Он остановился, когда достиг сада с китайскими фонариками, сердито посмотрел на меня и сказал:
— Кэрол…
— Рой…
— Это не должно повториться.
Мое сердце оборвалось. Он говорил столь жестко, столь страстно.
Я сказала:
— Рой, ты так не считаешь.
— Считаю. В настоящее время, во всяком случае. Это не должно повториться снова. Это слишком нечестно по отношению ко всем.
Я, сказала:
— Очень хорошо, сэр.
— Не называй меня сэром.
И внезапно я взорвалась. Все мое возбуждение вылилось в ненависть к нему. Я сказала:
— Черт побери, как я могу называть вас? Вы самый великий психиатр, который не может иметь отношений с маленьким червячком — ученицей вроде меня, так, черт побери, как мне вас называть? Сэр?
— Кэрол…
Я не ждала. Я рванулась к бассейну, собрала свою одежду и все остальное и отправилась в номер.
В течение следующих трех часов я закапывала себя, хоронила себя в тайнах «Мартина-404». По крайней мере, это было реальностью. По крайней мере, огнетушитель был реальным. В это время доктор Дьюер совсем превратился в фантом. Один поцелуй, только и всего.
8
— Я люблю это.
Он заказал два кофе-гляссе, и когда официант отошел, я сказала:
— Доктор Дьюер, я хочу извиниться за визит Альмы ди Лукка к вам этим вечером.
Он удивленно смотрел на меня, а затем рассмеялся!
— Вы к этому имеете отношение?
— Это была моя ошибка, — ответила я и объяснила почему.
— Не стоит беспокоиться об этом, — ответил он. — Со мной случались вещи и похуже. — Казалось, его это забавляло, ничего больше.
— Но, доктор Дьюер, я узнала, что мистер Гаррисон приходил, когда Альма была у вас.
— Правда, не стоит волноваться об этом.
— Боюсь, что это может причинить неприятности.
Он с любопытством поглядел на меня.
— Почему это должно вызвать неприятности?
— Ну… Мистер Гаррисон обнаруживает девушку в облегающей черной ночной рубашке в вашем кабинете в отеле…
— Мистер Гаррисон знает, что это профессиональный риск.
— Так? — На этот раз удивилась я. Я на самом деле была поражена. Он был такой спокойный, такой невозмутимый. Девушки в облегающих черных ночных рубашках — профессиональный риск. Мой Бог.

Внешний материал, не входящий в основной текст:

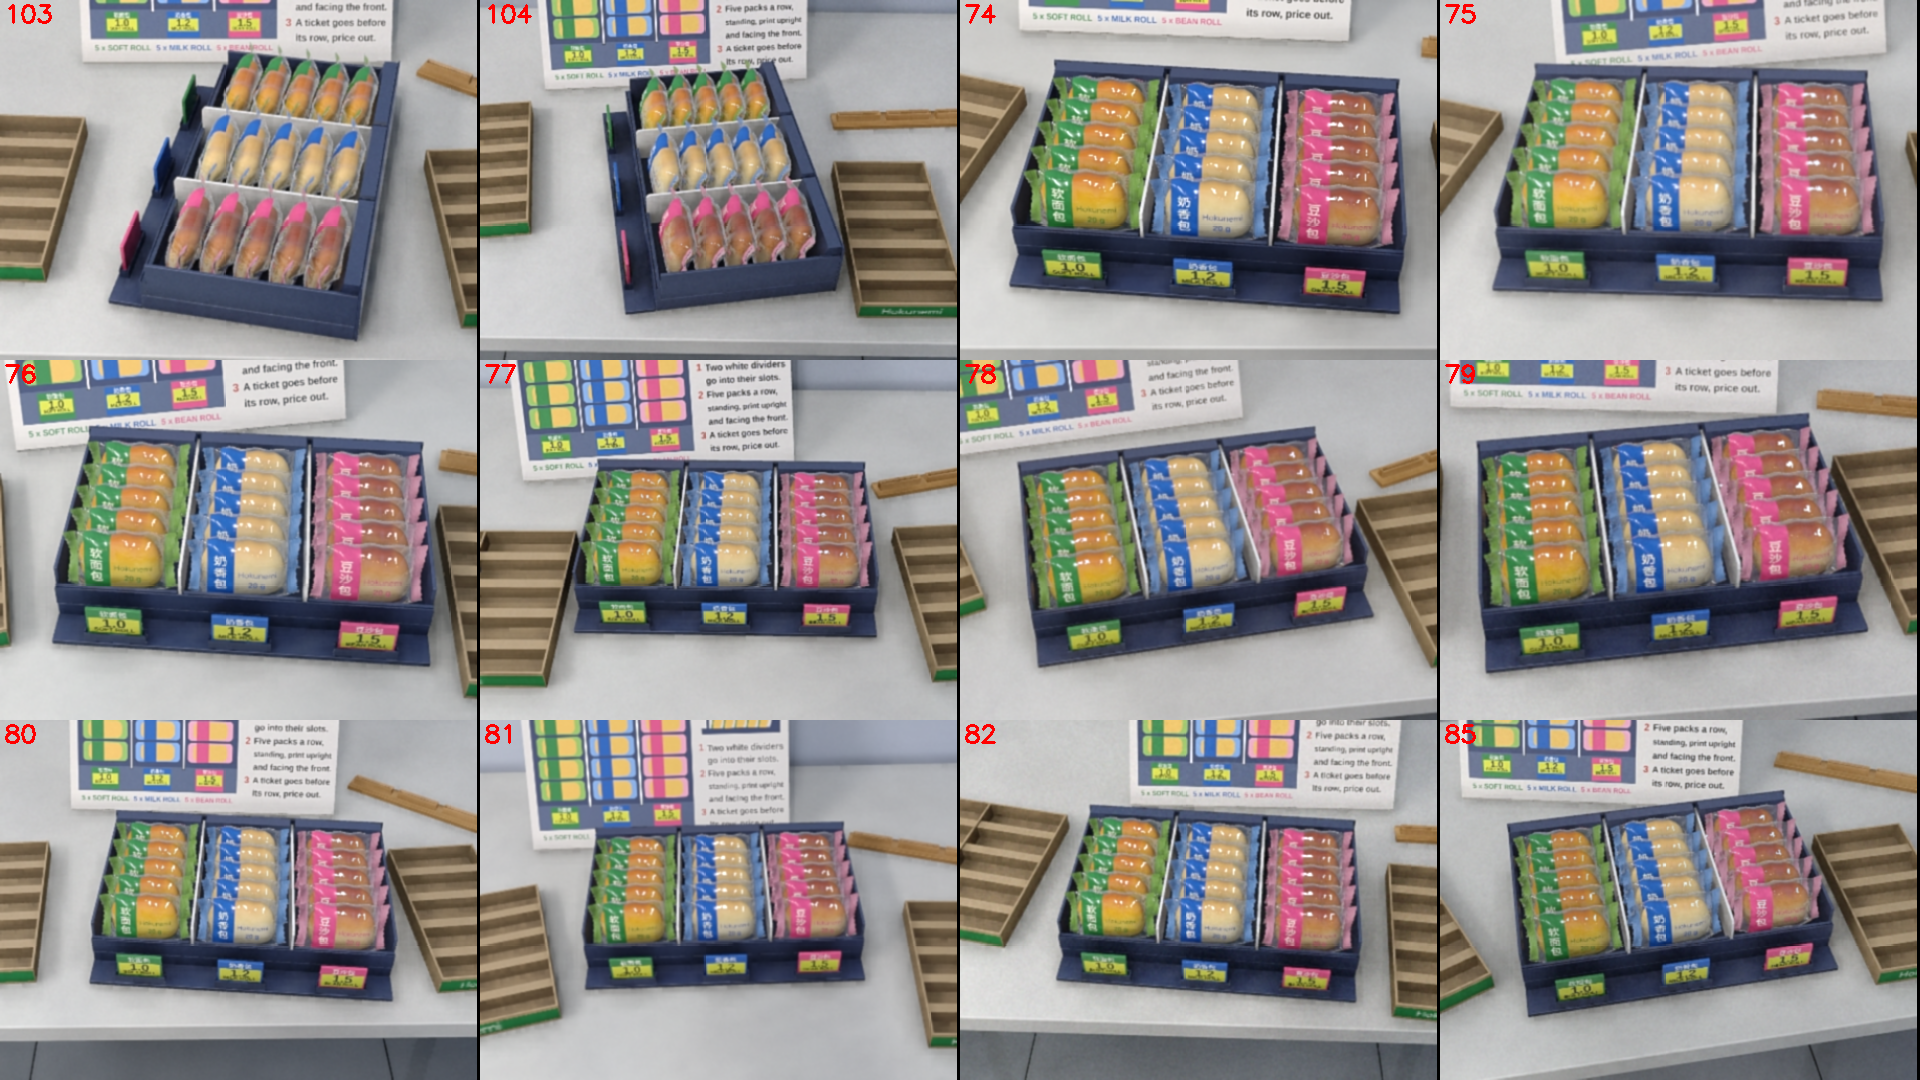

Он сказал, снова рассмеявшись:
— У нас однажды была девушка, которая страдала лунатизмом. Это — гулянья во сне, которые самым необъяснимым образом вызываются луной. В ее случае причиной душевного беспокойства являлось полнолуние. — Его серые глаза блеснули озорством. — Она однажды разбудила меня в три часа утра, причем на ней не было даже ночной рубашки.
Таков был тот мужчина, которого Томпсон, естественно, выбрала для себя, один из тех, кого преследуют обнаженные женщины во время полнолуния.
— Очень мило, — сказала я. — А что говорит по этому поводу ваша жена?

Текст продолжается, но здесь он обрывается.